ICC May Probe Multinationals

International Criminal Court might take action against companies for complicity in war crimes.

ICC May Probe Multinationals

International Criminal Court might take action against companies for complicity in war crimes.

Friday, 29 April, 2005

Luis Moreno-Ocampo, chief prosecutor for the International Criminal Court, ICC, recently suggested that foreign companies and individuals that bought "blood diamonds" from the Democratic Republic of Congo could be charged with complicity in war crimes and genocide.


While a revolutionary concept in international law, Ocampo's strategy has some parallels with an increasingly popular legal strategy used by human rights groups in the United States.


The strategy employs the Alien Tort Claims Act, a law passed by the first US Congress in 1789 to bring suits against individuals and companies for complicity in war crimes and genocide.


Ocampo has not yet spelled out his plan in great detail, saying only that people and firms who bought diamonds from those they knew were responsible for war crimes could be prosecuted along with the perpetrators.


"If they received diamonds and knew that the people delivering them were getting them because of genocide then they could well be part of the crime," he said in late September.


Human rights groups are currently making similar arguments in US courts.


In one case, Doe v Unocal, for example, peasants in Burma have alleged that Burmese military agents hired to secure a natural gas pipeline forced villagers to work, relocated entire communities, and raped, tortured, and murdered people in the process.


The plaintiffs have sued the US-based oil company Unocal, charging it with complicity in the Burmese military's acts because it had employed the military to provide security for the company's pipeline.


Human rights groups representing the plaintiffs claim that because Unocal hired the Burmese military, a group it knew was responsible for human rights violations, the company could be held responsible for the soldiers' crimes.


This is the same basic idea as that of Ocampo.


In 2000, a federal district court in Los Angeles found that "Unocal knew or should have known that the military did commit, was committing and would continue to commit these [human rights abuses]", and hired it anyway.


The case was later dismissed in another court, which decided that Unocal could only be liable if there was evidence that they wanted the Burmese military to commit these acts.


The plaintiff's appealed, however, and the United States Court of Appeals for the Ninth Circuit then reversed the court's decision and allowed the case against Unocal to proceed, holding that the plaintiffs could establish the company's liability by showing that it knowingly assisted the Burmese military in perpetrating the crimes.


This meant that the plaintiffs were no longer required to prove that Unocal wanted the abuses to take place.


This decision is now under review and may one day reach the United States Supreme Court.


The Alien Tort Claims Act history is an unusual one.
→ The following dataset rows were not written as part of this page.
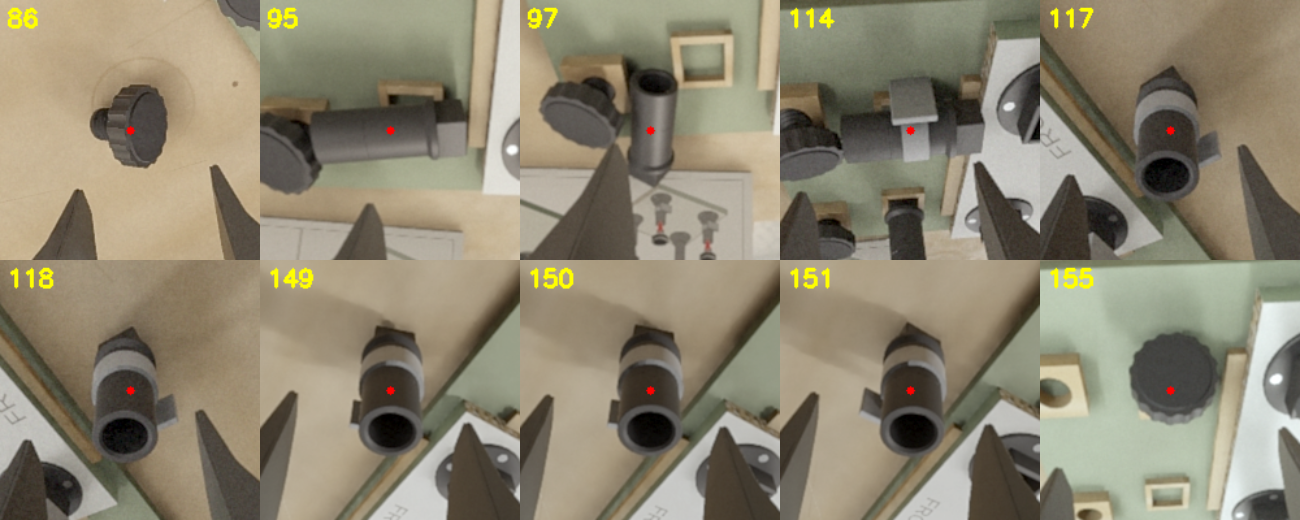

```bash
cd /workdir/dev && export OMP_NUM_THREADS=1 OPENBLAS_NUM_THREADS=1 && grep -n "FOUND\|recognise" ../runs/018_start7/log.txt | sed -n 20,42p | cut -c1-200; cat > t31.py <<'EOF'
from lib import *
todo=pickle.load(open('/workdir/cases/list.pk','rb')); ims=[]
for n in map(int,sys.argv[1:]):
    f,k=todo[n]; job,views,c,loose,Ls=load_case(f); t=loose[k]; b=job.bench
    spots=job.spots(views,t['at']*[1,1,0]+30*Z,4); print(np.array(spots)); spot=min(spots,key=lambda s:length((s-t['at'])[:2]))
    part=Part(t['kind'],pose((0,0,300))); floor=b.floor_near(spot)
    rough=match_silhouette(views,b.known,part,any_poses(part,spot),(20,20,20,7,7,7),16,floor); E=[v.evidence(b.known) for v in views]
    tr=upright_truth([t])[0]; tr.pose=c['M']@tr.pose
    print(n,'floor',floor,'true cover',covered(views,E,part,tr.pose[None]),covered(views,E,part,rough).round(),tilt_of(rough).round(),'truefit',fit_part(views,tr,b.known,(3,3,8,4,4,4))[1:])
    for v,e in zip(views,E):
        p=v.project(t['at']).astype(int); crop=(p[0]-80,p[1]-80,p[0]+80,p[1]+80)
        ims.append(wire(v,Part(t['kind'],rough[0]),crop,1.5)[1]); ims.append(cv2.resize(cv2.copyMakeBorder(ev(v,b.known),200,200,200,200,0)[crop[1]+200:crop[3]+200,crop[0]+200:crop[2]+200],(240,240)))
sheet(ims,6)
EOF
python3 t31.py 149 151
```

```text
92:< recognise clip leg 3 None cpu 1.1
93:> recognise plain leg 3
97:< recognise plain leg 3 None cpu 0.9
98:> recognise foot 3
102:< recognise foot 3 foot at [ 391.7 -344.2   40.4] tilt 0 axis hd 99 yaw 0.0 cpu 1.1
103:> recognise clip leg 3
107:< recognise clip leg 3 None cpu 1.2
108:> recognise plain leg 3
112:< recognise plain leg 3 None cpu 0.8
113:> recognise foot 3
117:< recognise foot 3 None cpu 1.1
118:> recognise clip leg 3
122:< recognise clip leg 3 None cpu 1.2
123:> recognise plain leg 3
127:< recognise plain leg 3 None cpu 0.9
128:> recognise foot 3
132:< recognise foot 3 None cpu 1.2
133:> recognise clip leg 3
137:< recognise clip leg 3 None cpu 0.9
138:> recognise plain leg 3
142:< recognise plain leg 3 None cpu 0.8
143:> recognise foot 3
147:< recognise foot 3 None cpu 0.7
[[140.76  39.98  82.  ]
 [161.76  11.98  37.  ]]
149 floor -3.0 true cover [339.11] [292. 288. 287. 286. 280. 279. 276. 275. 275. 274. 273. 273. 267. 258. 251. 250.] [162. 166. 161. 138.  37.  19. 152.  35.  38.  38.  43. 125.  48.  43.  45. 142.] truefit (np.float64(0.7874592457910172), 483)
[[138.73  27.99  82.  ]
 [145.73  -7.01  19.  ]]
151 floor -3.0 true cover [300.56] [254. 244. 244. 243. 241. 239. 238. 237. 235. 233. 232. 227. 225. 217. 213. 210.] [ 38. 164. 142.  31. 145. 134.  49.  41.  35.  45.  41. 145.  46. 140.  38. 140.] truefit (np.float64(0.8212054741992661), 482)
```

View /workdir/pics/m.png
It was originally designed to allow victims of pirates on the high seas to bring their cases into US courts.


In 1984, innovative lawyers successfully used it to prosecute human rights violations, bringing a suit in a US court against a Paraguayan police officer for torturing and killing a man in Paraguay.


Since that time, foreign citizens have also used the law to bring suits in US courts for violations of the law of nations - including torture, killings, forced labour and genocide.
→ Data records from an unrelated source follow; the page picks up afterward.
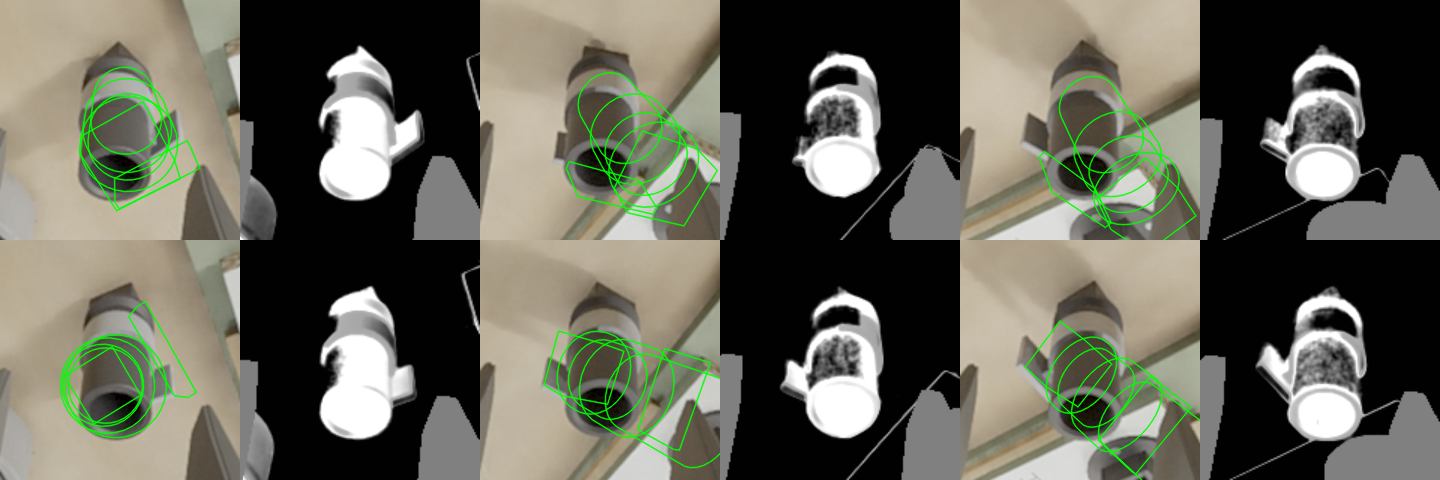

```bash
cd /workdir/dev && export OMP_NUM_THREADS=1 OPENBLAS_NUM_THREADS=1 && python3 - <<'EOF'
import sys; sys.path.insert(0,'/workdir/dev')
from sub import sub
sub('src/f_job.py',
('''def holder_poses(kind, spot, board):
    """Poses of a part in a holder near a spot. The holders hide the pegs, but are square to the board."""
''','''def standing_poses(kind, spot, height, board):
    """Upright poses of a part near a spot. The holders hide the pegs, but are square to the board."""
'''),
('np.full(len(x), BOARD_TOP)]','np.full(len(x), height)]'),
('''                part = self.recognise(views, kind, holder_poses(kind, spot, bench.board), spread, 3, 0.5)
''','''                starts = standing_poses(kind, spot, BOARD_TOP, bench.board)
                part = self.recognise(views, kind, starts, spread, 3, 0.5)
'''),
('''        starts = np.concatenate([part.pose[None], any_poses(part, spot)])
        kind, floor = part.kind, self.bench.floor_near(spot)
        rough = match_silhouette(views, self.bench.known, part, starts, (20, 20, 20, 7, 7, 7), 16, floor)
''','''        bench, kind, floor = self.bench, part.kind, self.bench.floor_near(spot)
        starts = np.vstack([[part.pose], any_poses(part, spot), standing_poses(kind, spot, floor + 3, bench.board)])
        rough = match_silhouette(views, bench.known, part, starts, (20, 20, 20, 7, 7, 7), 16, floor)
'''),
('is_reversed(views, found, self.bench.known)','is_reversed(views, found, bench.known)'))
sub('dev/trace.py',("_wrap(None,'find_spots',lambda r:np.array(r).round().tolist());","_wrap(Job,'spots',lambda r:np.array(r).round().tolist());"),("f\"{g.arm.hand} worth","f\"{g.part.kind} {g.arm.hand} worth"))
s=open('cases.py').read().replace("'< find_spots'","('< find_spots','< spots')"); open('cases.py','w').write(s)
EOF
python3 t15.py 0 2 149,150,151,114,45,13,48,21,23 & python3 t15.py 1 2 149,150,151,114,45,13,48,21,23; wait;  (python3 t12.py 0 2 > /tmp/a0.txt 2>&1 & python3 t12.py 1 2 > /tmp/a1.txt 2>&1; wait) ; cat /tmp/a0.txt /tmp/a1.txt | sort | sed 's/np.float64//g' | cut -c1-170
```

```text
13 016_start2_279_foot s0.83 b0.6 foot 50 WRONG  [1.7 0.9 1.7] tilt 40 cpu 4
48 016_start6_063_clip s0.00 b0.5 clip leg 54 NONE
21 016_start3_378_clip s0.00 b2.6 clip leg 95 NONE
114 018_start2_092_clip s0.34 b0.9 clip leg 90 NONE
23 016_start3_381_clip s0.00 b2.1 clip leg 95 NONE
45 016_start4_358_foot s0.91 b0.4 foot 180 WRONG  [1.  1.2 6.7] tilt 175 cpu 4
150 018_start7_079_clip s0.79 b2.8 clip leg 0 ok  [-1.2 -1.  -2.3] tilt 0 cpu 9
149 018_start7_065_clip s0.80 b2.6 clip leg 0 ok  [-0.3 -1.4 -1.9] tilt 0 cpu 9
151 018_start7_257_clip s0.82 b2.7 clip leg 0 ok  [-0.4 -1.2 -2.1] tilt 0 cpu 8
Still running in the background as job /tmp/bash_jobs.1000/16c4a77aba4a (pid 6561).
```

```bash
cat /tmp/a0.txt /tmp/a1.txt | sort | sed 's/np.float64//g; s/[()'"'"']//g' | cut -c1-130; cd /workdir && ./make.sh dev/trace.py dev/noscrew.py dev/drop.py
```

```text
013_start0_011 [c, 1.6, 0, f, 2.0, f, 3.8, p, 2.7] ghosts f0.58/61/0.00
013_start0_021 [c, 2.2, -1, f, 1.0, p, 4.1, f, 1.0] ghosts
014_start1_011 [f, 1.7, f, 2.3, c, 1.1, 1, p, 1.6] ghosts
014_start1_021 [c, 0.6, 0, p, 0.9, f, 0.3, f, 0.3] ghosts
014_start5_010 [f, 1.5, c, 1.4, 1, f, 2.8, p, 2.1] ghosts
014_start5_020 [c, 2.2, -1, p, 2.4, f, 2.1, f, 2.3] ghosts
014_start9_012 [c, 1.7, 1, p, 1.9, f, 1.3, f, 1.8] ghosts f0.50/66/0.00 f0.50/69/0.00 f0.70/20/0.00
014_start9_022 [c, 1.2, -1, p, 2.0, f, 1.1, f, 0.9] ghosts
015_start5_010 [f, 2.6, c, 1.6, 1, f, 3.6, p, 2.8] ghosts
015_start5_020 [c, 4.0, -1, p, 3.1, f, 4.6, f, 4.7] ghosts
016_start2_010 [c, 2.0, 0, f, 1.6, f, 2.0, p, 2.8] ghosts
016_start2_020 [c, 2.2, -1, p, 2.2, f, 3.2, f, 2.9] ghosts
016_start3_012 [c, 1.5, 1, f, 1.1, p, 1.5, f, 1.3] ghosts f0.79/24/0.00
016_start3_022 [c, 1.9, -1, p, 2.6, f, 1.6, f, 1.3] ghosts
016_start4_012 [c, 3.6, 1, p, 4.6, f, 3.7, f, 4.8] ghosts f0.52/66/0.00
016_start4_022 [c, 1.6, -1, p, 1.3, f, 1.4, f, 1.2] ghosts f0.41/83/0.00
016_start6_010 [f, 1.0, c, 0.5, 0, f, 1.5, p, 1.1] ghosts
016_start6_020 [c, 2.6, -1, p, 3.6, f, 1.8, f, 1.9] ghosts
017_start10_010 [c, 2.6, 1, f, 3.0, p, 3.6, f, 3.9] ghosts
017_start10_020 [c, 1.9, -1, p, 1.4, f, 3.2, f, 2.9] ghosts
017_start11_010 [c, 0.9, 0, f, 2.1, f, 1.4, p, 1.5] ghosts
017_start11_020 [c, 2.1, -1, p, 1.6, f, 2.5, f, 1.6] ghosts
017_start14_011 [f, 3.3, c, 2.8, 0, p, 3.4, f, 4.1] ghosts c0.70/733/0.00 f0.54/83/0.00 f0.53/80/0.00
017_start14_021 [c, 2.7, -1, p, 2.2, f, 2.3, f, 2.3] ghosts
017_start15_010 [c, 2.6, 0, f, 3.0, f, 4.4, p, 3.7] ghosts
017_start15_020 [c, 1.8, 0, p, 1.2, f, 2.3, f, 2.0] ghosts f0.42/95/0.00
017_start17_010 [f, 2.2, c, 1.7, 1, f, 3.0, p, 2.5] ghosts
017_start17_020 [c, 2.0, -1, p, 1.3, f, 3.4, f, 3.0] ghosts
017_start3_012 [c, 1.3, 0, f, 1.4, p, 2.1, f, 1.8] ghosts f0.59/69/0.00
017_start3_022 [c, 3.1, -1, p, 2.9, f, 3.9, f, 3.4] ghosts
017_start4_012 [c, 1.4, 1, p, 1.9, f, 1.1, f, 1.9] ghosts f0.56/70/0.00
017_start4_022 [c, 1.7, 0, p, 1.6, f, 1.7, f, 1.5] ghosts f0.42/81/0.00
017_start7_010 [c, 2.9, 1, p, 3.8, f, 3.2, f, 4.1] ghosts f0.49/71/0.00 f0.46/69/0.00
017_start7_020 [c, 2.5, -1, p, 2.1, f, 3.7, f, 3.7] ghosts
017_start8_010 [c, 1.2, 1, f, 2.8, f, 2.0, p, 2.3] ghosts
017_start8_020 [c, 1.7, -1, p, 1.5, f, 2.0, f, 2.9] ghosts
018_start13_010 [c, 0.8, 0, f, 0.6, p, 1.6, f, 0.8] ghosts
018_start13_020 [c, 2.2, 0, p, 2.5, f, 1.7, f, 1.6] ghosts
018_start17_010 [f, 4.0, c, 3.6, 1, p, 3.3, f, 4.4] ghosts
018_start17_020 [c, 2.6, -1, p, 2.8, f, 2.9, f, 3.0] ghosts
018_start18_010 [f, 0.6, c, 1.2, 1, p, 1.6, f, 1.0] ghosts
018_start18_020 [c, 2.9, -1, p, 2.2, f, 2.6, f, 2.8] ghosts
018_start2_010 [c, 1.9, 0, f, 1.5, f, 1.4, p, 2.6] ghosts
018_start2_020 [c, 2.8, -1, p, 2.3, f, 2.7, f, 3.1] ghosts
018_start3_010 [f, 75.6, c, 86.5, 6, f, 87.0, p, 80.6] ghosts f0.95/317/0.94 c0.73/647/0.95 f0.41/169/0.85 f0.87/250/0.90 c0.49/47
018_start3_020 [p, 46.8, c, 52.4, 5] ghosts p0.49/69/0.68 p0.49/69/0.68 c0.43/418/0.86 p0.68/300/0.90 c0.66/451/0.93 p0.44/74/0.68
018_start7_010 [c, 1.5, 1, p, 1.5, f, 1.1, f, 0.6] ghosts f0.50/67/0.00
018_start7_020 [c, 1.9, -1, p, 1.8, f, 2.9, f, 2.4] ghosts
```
US feminist lawyer and anti-pornography crusader Catherine MacKinnon used the Alient Tort Claims Act as the legal justification to file a suit against Bosnian Serb war time leader Radovan Karadzic on behalf of 13 Muslim and Croat rape victims in a New York court.


The Unocal case was the first to use the Alien Tort Claims Act against a corporation, but more have followed and this has infuriated business groups.


The companies being sued protest that this law dissuades investors from going to needy countries because of the fear of prosecution and that the law unfairly holds them guilty by association. The Bush administration has come down on the side of business, claiming that the law interferes with US foreign policy.


These cases provide an interesting preview of issues Ocampo might now face as he seeks to make companies responsible for the actions of the agents they hire.


"Business, and multinational companies, in particular, must understand that it is in their own enlightened self-interest to improve, respect and defend human rights," he said in his swearing-in ceremony at the ICC. "In the long run, there can be no successful companies in failing societies."


Rachel S Taylor is a lawyer and journalist based in The Hague. She conducted research for Plaintiffs in Doe v Unocal in the summer of 2000.